The NSA has the advantage of occasionally being able to spend a billion dollars on chips or machine design, which says that building something like the EFF's DES $250K cracker was done at NSA long before the public got there (though "long before" has Moore's Law implications...). They also have some good mathematicians focusing on problems like this, not only because they like to crack other governments' codes but also because they need serious estimates of the strengths of the codes they use, but the general opinion in the crypto community is that they're no longer particularly far ahead of the open academic world, and in some ways they're behind because it's hard to get good peer review on secret algorithms, and it's hard to get and keep good mathematicians if you don't let them publish and don't pay them much money either. I don't believe they had the ability to crack 1024-bit RSA or Diffie-Hellman keys before Bernstein's paper came out - but they *do* have Bernstein's paper now:-)

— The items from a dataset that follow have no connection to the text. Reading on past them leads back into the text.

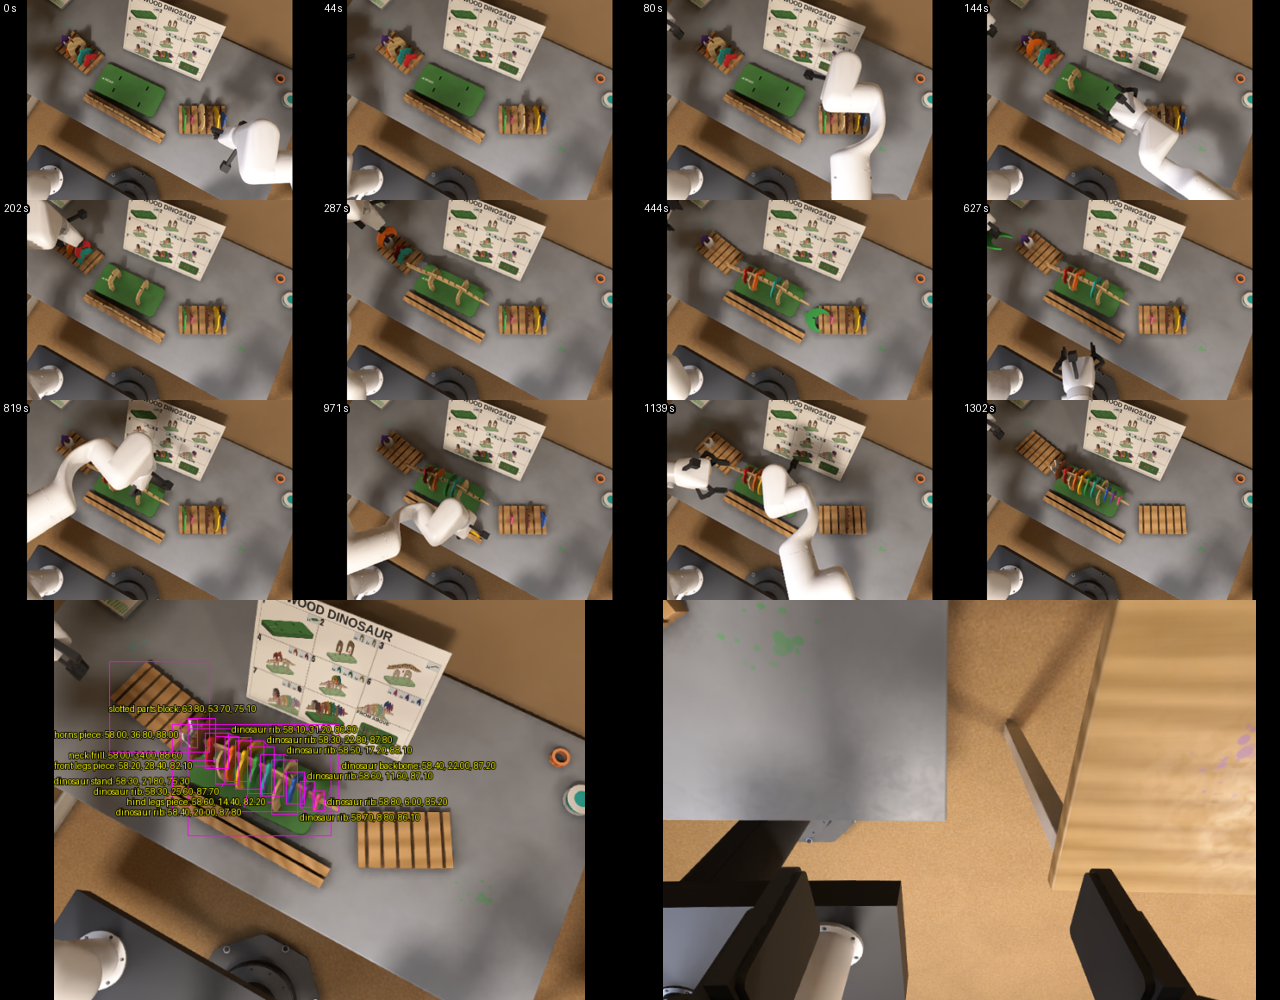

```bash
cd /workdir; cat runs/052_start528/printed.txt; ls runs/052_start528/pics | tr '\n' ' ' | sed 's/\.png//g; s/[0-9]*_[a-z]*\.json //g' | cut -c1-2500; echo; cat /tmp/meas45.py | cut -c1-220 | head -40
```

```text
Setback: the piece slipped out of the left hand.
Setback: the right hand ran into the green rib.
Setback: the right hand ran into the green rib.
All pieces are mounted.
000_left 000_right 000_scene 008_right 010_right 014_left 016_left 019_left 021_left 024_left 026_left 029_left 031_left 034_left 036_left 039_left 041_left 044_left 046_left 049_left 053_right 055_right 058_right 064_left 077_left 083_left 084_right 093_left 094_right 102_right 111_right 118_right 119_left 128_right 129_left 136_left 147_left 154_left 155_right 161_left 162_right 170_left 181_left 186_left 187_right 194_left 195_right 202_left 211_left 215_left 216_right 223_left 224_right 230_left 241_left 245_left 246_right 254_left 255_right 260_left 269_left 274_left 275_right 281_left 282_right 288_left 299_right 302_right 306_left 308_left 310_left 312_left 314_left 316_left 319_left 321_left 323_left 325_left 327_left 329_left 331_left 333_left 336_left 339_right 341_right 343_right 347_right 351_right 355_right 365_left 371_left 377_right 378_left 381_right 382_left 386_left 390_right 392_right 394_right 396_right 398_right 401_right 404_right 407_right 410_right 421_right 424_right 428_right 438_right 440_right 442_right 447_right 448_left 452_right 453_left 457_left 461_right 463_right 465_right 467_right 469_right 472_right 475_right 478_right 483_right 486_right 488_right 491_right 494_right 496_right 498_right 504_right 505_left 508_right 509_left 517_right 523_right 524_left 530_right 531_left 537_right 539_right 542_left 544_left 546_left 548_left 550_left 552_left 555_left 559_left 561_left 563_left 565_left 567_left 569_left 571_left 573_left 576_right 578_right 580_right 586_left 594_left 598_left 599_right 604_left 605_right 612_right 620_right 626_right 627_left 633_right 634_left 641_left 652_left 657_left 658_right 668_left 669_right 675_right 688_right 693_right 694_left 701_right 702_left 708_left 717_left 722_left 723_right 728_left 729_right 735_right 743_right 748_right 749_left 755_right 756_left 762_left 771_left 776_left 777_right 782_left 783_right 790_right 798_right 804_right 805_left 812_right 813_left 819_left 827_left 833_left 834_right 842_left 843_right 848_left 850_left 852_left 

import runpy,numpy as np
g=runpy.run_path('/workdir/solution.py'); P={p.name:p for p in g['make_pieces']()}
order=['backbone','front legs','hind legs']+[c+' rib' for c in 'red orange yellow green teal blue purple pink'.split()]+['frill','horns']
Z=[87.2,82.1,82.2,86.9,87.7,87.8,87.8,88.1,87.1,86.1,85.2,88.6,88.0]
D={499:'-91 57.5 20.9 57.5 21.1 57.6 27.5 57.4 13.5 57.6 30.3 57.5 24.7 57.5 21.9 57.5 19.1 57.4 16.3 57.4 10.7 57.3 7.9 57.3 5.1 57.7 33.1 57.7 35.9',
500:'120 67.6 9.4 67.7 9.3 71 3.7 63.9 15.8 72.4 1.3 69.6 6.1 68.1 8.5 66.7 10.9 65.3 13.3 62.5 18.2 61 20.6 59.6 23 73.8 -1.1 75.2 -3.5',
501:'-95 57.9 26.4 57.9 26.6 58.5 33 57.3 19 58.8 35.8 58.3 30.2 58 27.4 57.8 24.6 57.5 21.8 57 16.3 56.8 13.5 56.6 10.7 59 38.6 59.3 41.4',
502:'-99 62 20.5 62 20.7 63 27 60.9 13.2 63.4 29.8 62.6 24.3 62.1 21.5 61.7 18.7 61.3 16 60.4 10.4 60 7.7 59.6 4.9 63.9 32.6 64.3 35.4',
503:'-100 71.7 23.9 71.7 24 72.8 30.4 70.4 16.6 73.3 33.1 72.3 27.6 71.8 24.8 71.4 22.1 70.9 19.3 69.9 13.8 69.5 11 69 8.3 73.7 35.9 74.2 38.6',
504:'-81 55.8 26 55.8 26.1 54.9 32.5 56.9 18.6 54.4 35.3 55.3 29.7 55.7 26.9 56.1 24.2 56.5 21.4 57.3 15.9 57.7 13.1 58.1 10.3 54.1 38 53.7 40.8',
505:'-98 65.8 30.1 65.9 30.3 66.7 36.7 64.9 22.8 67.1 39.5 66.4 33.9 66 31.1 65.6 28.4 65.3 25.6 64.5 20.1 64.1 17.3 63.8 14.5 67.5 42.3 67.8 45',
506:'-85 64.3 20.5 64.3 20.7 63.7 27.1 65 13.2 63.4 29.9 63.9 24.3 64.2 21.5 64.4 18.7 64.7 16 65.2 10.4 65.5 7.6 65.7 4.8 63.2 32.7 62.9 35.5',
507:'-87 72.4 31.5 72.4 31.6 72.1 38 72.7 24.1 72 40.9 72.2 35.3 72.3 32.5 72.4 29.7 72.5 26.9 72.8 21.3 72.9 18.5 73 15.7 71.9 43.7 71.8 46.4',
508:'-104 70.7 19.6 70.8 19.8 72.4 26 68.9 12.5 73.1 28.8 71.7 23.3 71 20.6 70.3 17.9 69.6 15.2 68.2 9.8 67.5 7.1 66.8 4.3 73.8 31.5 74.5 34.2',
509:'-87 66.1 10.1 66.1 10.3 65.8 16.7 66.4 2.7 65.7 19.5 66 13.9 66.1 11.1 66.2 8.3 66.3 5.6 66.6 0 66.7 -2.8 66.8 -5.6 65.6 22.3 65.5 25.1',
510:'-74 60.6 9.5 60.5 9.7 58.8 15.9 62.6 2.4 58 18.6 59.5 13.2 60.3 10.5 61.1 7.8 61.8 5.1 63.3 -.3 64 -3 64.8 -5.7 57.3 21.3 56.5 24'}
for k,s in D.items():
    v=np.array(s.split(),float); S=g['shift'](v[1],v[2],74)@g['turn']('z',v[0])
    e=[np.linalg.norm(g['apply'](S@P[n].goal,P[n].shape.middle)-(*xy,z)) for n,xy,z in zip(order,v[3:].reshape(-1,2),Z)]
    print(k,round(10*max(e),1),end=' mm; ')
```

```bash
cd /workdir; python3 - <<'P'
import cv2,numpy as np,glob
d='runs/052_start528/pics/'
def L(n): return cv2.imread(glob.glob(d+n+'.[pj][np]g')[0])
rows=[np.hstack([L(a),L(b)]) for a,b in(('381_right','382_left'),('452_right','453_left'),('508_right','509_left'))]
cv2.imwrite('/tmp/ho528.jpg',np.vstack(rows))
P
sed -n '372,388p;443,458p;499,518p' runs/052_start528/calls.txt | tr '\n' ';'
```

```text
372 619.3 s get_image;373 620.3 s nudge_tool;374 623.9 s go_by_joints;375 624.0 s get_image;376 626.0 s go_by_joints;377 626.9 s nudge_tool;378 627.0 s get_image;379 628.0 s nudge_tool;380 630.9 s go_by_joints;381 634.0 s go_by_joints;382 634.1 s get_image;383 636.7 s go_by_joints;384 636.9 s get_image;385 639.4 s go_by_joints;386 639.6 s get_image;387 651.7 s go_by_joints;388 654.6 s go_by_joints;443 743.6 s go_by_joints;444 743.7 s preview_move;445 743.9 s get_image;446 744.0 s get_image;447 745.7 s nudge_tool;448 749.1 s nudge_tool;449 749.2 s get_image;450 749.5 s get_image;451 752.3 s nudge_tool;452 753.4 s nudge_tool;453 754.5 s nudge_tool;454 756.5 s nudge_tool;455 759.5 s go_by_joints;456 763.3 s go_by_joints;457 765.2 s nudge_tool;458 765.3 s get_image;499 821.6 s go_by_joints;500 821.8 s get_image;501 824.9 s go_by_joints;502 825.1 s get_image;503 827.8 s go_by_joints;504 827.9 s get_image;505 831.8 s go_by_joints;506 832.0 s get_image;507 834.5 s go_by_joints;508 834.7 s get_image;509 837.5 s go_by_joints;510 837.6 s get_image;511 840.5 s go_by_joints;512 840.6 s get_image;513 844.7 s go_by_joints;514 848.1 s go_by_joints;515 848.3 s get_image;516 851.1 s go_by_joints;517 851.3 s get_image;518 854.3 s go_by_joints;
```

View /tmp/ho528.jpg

Layering is fine, if you know what you're doing and implement it carefully enough to prevent some layers from giving away information about other layers. For instance, you could probably come up with a layering of elliptic-curve public-key encryption and RSA public-key encryption that doesn't violate any of the don't-reuse-stuff rules and is still relatively practical. The nice thing about elliptic curve is that the keys are short - the bad thing is that the math is hairy enough that nobody's quite sure that somebody won't find a way around the difficult part. By contrast, RSA uses simpler and better-explored math (and longer keys), and there's less chance of a major breakthrough making a radical change in the necessary keylength, though Bernstein's machine may turn out to be significant given further exploration.
The basic question is whether it's worth doing a two-or-three-algorithm solution as opposed to just making your keys longer. Depends a lot on your threat scenarios. Are you worried about the NSA cracking a key during your lifetime? Or are you running a bank and worried about bank robbers forging withdrawals? Or are you worrying about somebody forging your signature on an article on Slashdot?:-)

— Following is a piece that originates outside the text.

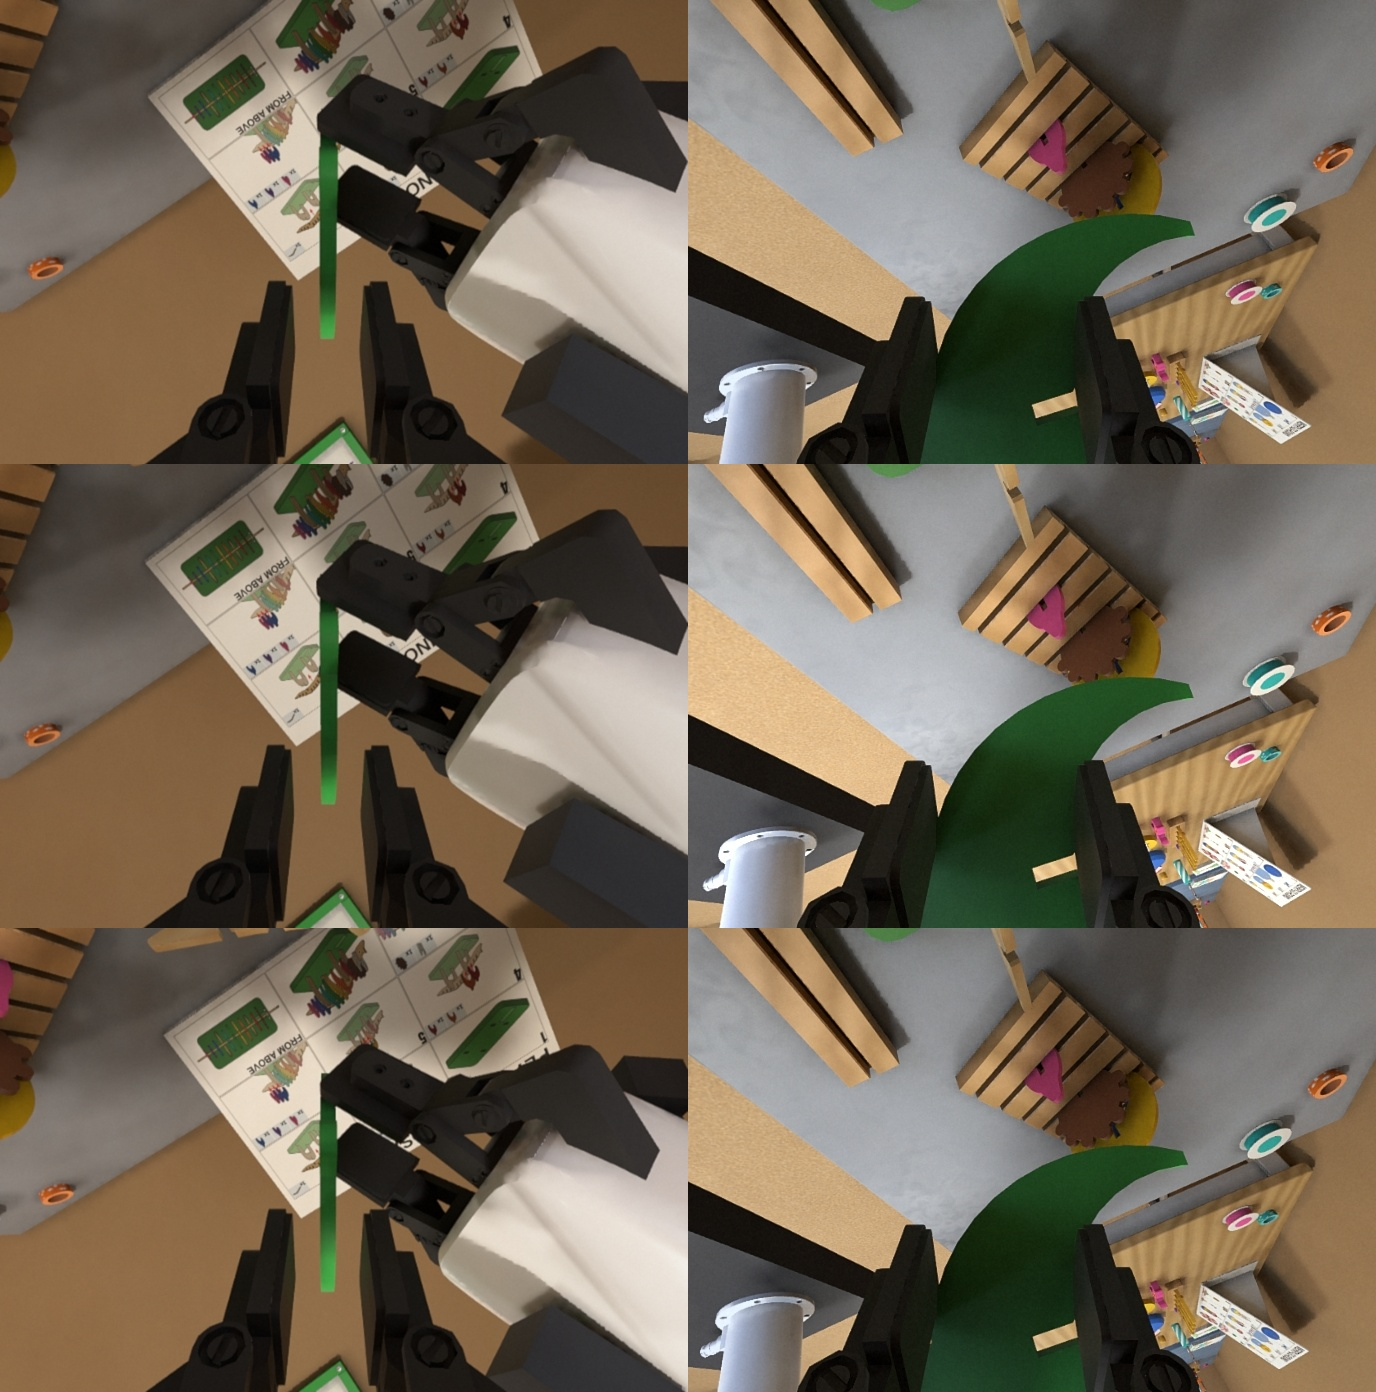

It turns out that it's easier to make signature systems use multiple algorithms than encryption systems - all you do is create a tuple of Sigalgo1(message,key1),Sigalgo2(message,key2)... as your signature (and use a representation that doesn't let the Bad Guy change how many bits of the signature string are interpreted as belonging to each algorithm) and there's none of this nesting business required that encryption systems use.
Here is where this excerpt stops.